If you've been running AI agents with OpenClaw for a while, you've probably hit this:

You're deep into a multi-step task with your agent -- debugging a deployment issue, refactoring a module, planning a trip -- and then something breaks the session. Maybe you hit /new by habit. Maybe the gateway restarted. Maybe context compaction kicked in and the model forgot what you were working on. You come back and the agent greets you like a stranger.

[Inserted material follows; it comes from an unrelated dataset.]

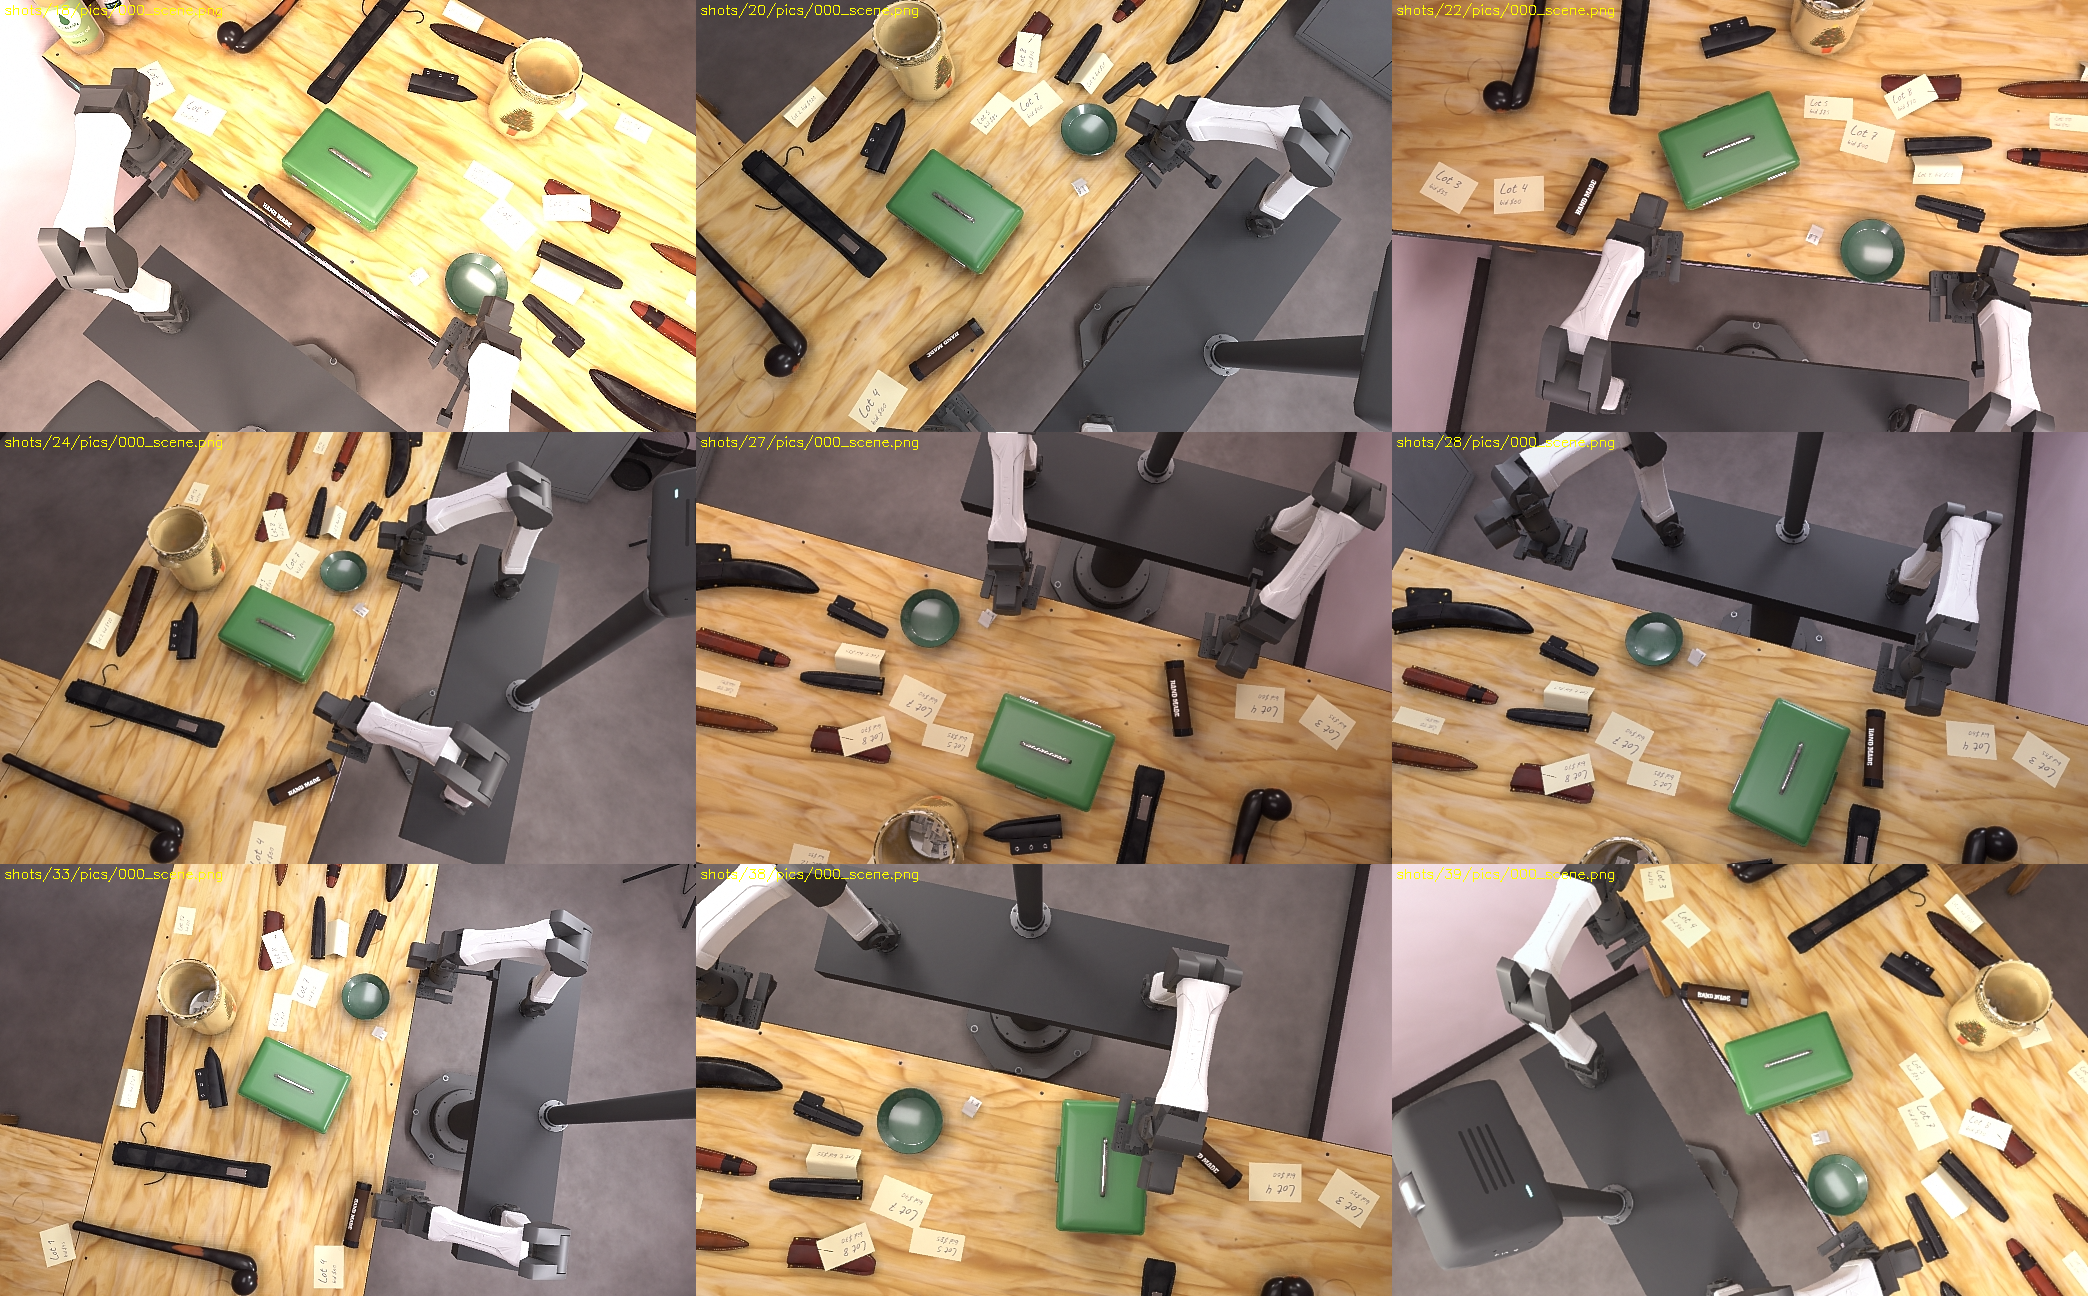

OpenClaw has long-term memory. It has session transcripts, compaction summaries, memory search. But none of these reliably answer the most operational question:

What were we doing right now, where did we stop, and what should happen next?

That's the gap. Long-term memory tells the agent what it knows. But it doesn't tell the agent what it was doing.

The Plugin: memory-continuity

I built memory-continuity to solve exactly this. It's an OpenClaw lifecycle plugin that automatically checkpoints in-flight work state and restores it on the next session -- no model cooperation needed.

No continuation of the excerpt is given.